Suena la alarma de mi teléfono 5:00 AM como es de costumbre… Sí, ordeno posponer 5 minutos más, pasados estos vuelvo a programar 10 minutos más (risas) cuando decido por fin dar inicio a mi día, agradezco a la luz y la vida por sentir que puedo respirar nuevamente, empieza mi lucha de nuevo, y a darme la tarea de batallar con el agua, bueno me adelantaré a algunos detalles (risas) preparo mi café; beso la frente de la reina que roba mis sueños, le miro a los ojos con deseos de verla nuevamente, y enfrento la mañana, no sin antes despedir a el gato el cual maullando​ solicita su alimento del día.

Enciendo mi vehículo y en contados segundos…

En marcha porque es que voy, observo al mismo trabajador que seguramente madrugó antes que yo para ofrecer el cafecito que acostumbra a vender a sus clientes, ellos muy activos empiezan a alegrarle su día, mientras los semáforos cambian su ritmo, los autos no dejan de hablar, sí porque aunque no lo creamos ellos se comunican, en fin sigo mi marcha y el sol reclama mi saludo, la brisa se encuentra con las viejas y desgastadas hojas desconociendo el rumbo de su destino. Cuando siento que allí terminaba la escena, puedo presenciar una colisión muy leve a unos contados metros, dos autos un BMW M240i Coupé y un Mazda6 ¡bueno no entraré a contarles sus características pero sí debo ser sincero! me concentré por un instante en sus detalles era inevitable no hacerlo frente a dos iconos de la industria, cuando logro reaccionar me preparo cuán asistente de cine a disfrutar de una función campal, eso sí acompañada de mucha acción. Se detienen los dos autos, el dueño del auto afectado baja de su vehículo, cierra la puerta y empieza a dar pasos, el conductor culpable no se mueve, queda estático como esperando la reacción de quien fuera su justiciero, no sé quién estaba más atento si ellos o yo, pero de algo estaba convencido es que algo pasaría, sólo deseaba ver el desenlace del encuentro.

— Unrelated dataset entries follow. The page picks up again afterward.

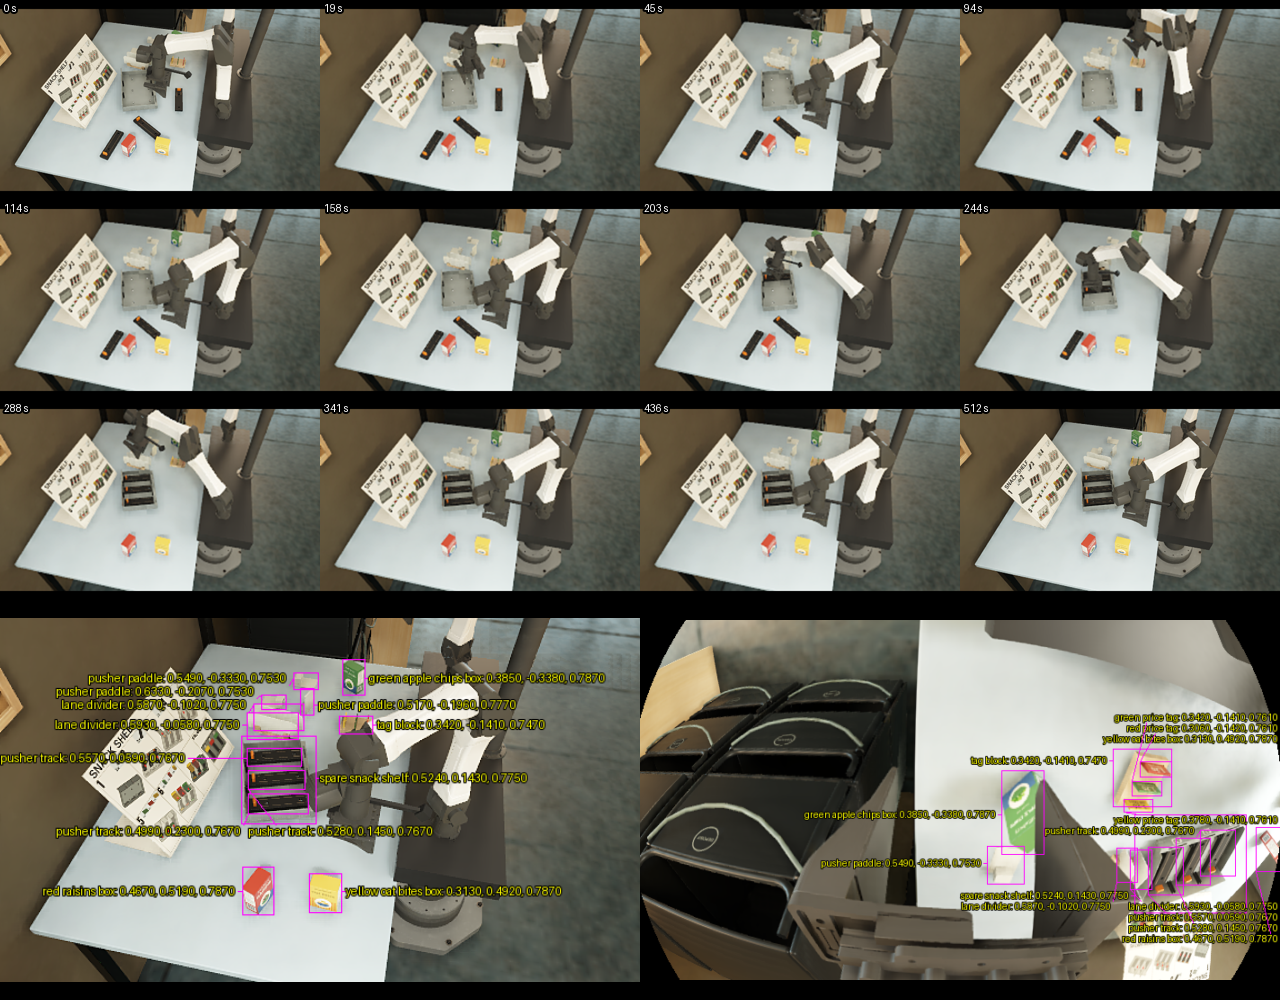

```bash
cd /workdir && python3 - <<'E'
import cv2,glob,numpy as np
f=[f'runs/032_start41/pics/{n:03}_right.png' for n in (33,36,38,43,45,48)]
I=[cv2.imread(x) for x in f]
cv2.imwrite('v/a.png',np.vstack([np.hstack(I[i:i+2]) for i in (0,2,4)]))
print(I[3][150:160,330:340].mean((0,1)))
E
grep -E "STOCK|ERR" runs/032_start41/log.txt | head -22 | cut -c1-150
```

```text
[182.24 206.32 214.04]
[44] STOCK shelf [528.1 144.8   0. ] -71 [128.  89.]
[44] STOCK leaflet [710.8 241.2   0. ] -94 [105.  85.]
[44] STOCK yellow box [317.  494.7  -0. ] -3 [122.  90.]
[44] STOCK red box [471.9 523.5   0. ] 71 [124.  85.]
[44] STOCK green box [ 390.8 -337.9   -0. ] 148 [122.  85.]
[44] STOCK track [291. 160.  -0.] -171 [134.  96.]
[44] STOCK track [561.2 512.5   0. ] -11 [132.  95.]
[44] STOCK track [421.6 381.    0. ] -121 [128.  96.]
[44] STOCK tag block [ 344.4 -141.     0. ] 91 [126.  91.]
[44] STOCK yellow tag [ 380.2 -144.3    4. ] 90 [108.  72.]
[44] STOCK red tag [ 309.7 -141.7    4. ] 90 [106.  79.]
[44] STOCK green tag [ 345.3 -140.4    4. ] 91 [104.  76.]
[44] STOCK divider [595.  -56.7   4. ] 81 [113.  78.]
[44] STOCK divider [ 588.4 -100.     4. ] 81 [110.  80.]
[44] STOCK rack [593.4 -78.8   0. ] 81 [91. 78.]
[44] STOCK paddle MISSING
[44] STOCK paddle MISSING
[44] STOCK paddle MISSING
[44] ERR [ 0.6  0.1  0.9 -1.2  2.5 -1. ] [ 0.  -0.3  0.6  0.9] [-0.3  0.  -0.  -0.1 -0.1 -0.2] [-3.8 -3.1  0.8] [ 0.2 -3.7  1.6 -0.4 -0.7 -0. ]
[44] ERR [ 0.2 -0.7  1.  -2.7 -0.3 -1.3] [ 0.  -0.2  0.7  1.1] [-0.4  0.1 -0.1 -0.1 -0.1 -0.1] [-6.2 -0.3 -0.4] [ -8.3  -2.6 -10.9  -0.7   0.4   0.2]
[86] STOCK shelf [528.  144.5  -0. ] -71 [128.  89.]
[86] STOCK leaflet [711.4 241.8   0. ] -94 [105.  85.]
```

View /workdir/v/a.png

El justiciero caminaba y se acercaba cada vez más, baja su cabeza observa la parte trasera de su vehículo, se quita sus lentes de sol, observa a el conductor agresor, este se baja del vehículo ¡se miran fijamente, sonríen, se dan la mano y cada uno sigue su camino! ¿qué pasó aquí? me quedé con mis crispetas sin utilizar, no lograba comprender que existen muchas formas de resolver los conflictos, ahora tenía sentido el sol y su saludo; las hojas siguen su rumbo y las personas también, ¿cuál es nuestra reacción frente a los sucesos que intentan enseñarnos algo, y no le dejamos?

“todo tiene sentido” todo deja una enseñanza.